Nursing Assessment or Management or Intervention of HIV / AIDS

Nursing Assessment or Management or Intervention of HIV / AIDS According to Nursing Process:

The nursing care of patients with HITV/ADS is challenging because of the potential for any organ system to be the target of infections or cancer.

Nursing management of HIV
Fig: Nursing management of HIV

1. Nursing Assessment:

Nursing assessment includes identification of potential risk factors, including a history of risky sexual practices or IV/injection drug use.

  • Nutritional status,
  • Skin integrity,
  • Respiratory status,
  • Neurologic status,
  • Fluid and electrolyte balance,
  • Knowledge level.

2. Diagnosis:

The list of potential nursing diagnoses is extensive because of the complex nature of the disease:

  • Impaired skin integrity related to cutaneous manifestations of HIV infection, excoriation, and diarrhea.
  • Diarrhea related to enteric pathogens of HIV infection.
  • Risk for infection related to immunodeficiency.
  • Activity intolerance related weakness, fatigue, malnutrition, impaired F&E balance, and hypoxia associated with pulmonary infections.
  • Disturbed thought processes related to shortened attention span, impaired memory, confusion, and disorientation associated with HIV encephalopathy.
  • Ineffective airway clearance related to PCP, increased bronchial secretions, and decreased ability to cough related to weakness and fatigue.
  • Pain related to impaired perianal skin integrity secondary to diarrhea, KS, and peripheral neuropathy.
  • Imbalanced nutrition, less than body requirements related to decreased oral intake.

3. Planning & Goals:

Goals for a patient with HIVIAIDS may include:

  • Achievement and maintenance of skin integrity,
  • Resumption of usual bowel pattern,
  • Absence of infection,
  • Improve activity intolerance,
  • Improve thought processes,
  • Improve airway clearance,
  • Increase comfort,
  • Improve nutritional status,
  • Increase socialization,
  • Absence of complications,
  • Prevent/minimize development of new infections,
  • Maintain homeostasis,
  • Promote comfort,
  • Support psychosocial adjustment,
  • Provide information about disease process/prognosis and treatment needs.

4. Nursing Interventions:

The plan of care for a patient with AIDS is individualized to meet the needs of the patient.

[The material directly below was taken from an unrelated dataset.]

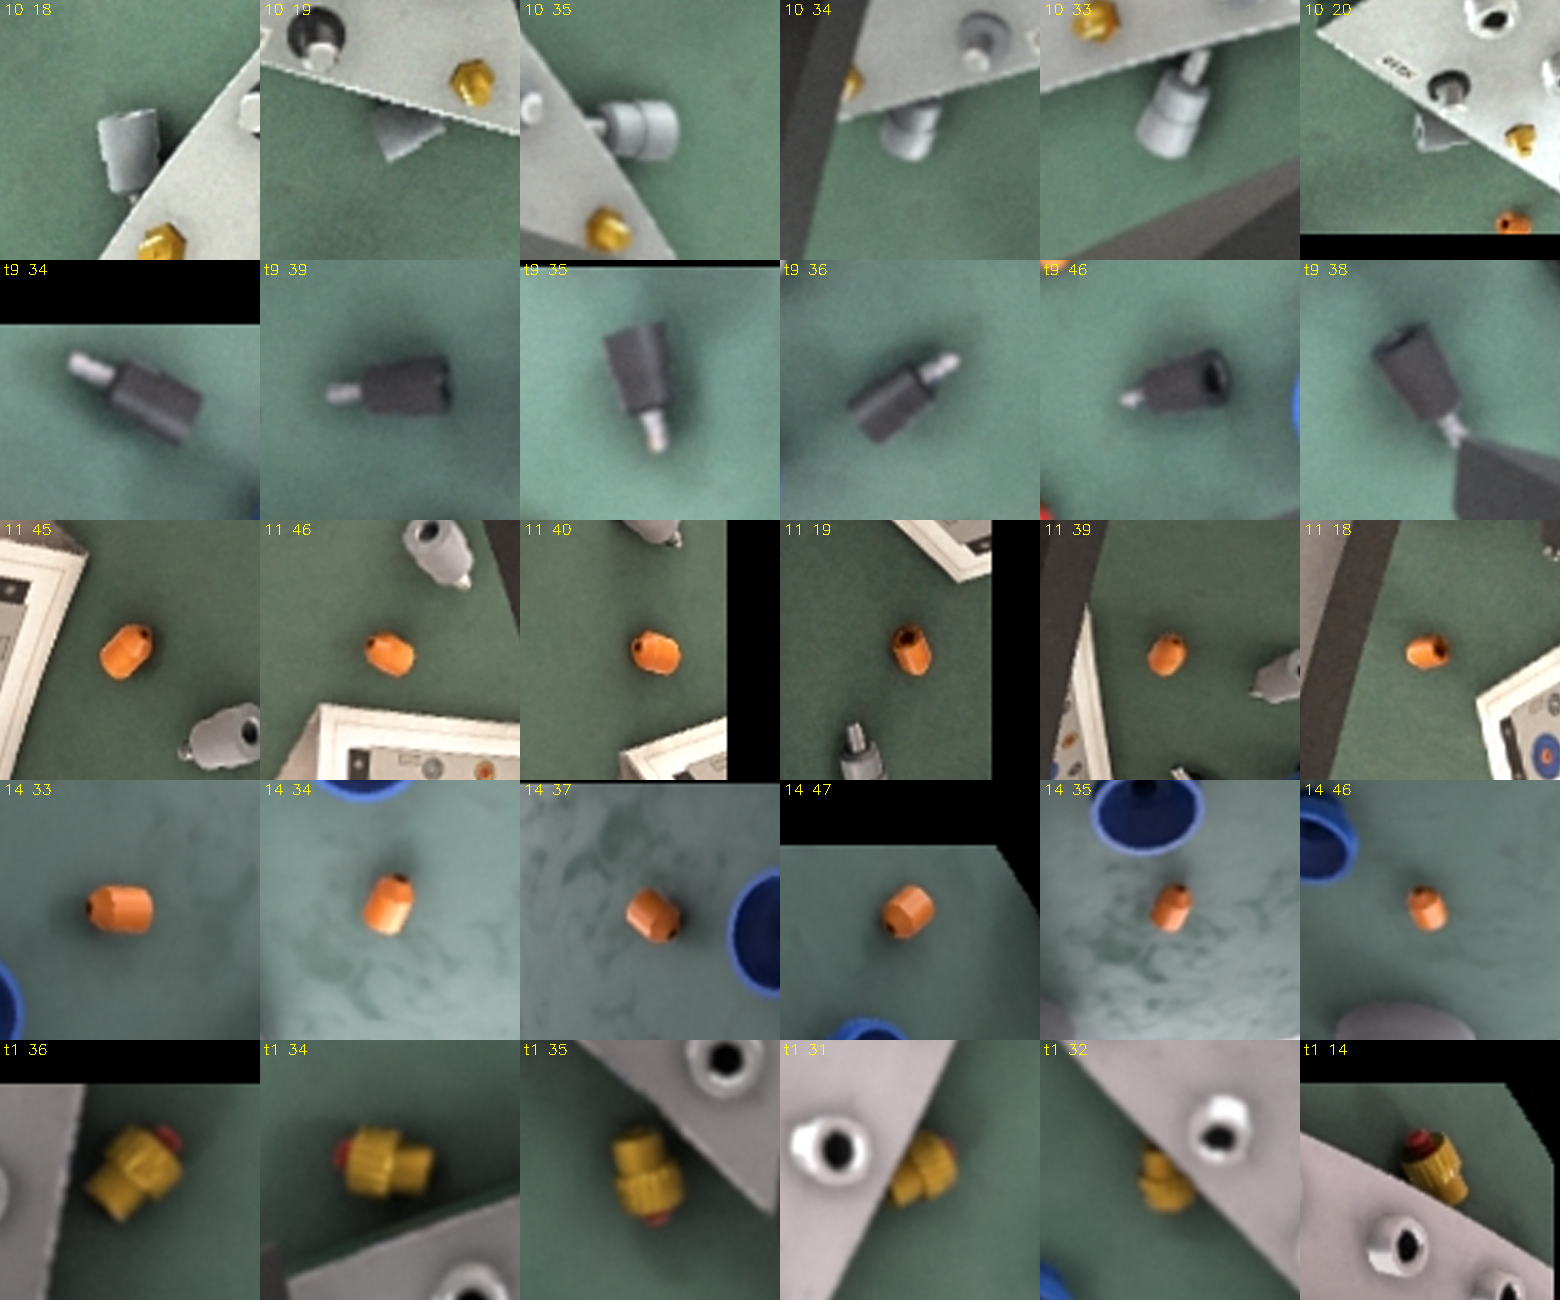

  • Promote skin integrity: Patients are encouraged to avoid scratching; to use nonabrasive, nondrying soaps and apply non perfumed moisturizers; to perform regular oral care, and to clean the perianal area after each bowel movement with nonabrasive soap and water.
  • Promote usual bowel patterns: The nurse should monitor for frequency and consistency of stools and the patient’s reports of abdominal pain or cramping.
  • Prevent infection: The patient and the caregivers should monitor for signs of infection and laboratory test results that indicate infection.
  • Improve activity intolerance: Assist the patient in planning daily routines that maintain a balance between activity and rest.
  • Maintain thought processes: Family and support network members are instructed to speak to the patient in simple, clear language and give the patient sufficient time to respond to questions.
  • Improve airway clearance: Coughing, deep breathing, postural drainage, percussion and vibration is provided for as often as every 2 hours to prevent stasis of secretions and to promote airway clearance.
  • Relieve pain and discomfort: Use of soft cushions and foam pads may increase comfort as well as administration of NSAIDS and opioids.
  • Improve nutritional status: The patient is encouraged to eat foods that are easy to swallow and to avoid rough, spicy, and sticky food items.

5. Evaluation:

Expected patient outcomes may include:

  • Achieved and maintained of skin integrity,
  • Resumption of usual bowel pattern,
  • Absence of infection,
  • Improved activity intolerance,
  • Improved thought processes,
  • Improved airway clearance,
  • Increased comfort,
  • Improved nutritional status,
  • Increased socialization,
  • Absence of complications.

6. Discharge an d Home Care Guidelines:

Before discharge, the nurse should educate the patient and the family about precautions and the transmission of HIV/AIDS.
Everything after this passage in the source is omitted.